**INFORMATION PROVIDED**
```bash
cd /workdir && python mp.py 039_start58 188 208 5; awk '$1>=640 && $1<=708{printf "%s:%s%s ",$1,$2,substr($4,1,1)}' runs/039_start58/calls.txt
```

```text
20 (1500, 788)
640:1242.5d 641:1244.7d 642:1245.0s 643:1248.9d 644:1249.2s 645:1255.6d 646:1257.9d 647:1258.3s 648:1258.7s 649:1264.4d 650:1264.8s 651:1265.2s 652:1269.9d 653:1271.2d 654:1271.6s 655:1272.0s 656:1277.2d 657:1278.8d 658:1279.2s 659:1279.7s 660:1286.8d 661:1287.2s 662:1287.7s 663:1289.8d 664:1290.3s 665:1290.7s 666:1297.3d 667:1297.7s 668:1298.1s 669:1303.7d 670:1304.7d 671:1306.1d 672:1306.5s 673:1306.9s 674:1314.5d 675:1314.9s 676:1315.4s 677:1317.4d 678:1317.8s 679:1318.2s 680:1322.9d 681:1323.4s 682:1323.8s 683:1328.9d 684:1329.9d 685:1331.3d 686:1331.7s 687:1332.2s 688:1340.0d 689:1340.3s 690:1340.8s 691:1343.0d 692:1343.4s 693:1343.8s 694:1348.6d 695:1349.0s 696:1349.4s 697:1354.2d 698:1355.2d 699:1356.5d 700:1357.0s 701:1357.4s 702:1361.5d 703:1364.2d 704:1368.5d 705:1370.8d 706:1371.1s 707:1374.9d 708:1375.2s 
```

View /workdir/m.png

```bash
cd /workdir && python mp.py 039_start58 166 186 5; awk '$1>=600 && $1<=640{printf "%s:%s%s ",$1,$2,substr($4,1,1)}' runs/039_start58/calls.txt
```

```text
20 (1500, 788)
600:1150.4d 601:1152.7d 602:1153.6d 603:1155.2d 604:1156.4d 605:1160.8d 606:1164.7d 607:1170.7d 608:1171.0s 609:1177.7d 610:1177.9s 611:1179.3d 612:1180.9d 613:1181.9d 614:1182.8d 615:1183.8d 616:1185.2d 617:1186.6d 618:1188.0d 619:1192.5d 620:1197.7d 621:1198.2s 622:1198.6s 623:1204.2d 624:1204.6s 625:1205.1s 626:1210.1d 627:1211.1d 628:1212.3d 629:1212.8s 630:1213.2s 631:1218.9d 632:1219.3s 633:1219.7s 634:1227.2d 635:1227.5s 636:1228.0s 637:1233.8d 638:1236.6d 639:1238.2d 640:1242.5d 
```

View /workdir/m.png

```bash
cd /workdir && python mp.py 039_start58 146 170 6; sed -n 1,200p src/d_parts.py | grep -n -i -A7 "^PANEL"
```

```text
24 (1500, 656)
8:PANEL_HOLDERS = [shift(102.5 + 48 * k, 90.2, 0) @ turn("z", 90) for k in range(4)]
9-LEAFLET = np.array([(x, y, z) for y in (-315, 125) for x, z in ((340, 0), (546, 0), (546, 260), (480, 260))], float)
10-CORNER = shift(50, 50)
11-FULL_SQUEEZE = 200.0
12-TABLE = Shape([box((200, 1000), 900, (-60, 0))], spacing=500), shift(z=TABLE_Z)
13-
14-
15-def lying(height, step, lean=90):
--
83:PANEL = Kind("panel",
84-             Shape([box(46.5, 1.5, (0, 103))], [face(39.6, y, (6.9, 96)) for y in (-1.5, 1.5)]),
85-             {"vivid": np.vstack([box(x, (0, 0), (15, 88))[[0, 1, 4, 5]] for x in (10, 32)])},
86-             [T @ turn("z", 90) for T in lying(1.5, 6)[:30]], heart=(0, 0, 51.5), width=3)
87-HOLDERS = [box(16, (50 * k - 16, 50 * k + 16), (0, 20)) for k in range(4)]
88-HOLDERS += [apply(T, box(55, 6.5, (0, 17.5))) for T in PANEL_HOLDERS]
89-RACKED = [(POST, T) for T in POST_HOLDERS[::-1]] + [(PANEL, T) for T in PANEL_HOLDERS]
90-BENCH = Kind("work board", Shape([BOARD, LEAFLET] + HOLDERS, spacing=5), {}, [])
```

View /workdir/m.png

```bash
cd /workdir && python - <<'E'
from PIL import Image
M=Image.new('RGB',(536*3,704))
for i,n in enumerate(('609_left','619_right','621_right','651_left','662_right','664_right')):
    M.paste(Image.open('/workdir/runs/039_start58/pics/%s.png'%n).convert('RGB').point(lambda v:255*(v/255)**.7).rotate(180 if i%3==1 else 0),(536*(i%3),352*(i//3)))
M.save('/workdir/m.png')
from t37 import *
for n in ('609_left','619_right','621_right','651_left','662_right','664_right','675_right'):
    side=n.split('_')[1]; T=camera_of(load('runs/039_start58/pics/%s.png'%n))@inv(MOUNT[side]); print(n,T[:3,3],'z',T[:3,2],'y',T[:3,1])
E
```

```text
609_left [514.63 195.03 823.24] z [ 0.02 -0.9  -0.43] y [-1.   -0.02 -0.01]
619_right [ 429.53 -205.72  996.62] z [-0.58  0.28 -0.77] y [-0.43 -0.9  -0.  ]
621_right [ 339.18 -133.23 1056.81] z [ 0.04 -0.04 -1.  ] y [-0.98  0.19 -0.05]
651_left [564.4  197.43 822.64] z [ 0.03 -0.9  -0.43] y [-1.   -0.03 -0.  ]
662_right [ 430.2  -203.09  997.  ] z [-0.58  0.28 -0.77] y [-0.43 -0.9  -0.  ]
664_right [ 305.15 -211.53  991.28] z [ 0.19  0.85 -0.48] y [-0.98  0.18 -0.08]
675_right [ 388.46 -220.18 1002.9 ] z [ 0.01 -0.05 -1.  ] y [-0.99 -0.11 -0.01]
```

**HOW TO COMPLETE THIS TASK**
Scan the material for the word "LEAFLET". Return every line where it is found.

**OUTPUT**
9-LEAFLET = np.array([(x, y, z) for y in (-315, 125) for x, z in ((340, 0), (546, 0), (546, 260), (480, 260))], float)
90-BENCH = Kind("work board", Shape([BOARD, LEAFLET] + HOLDERS, spacing=5), {}, [])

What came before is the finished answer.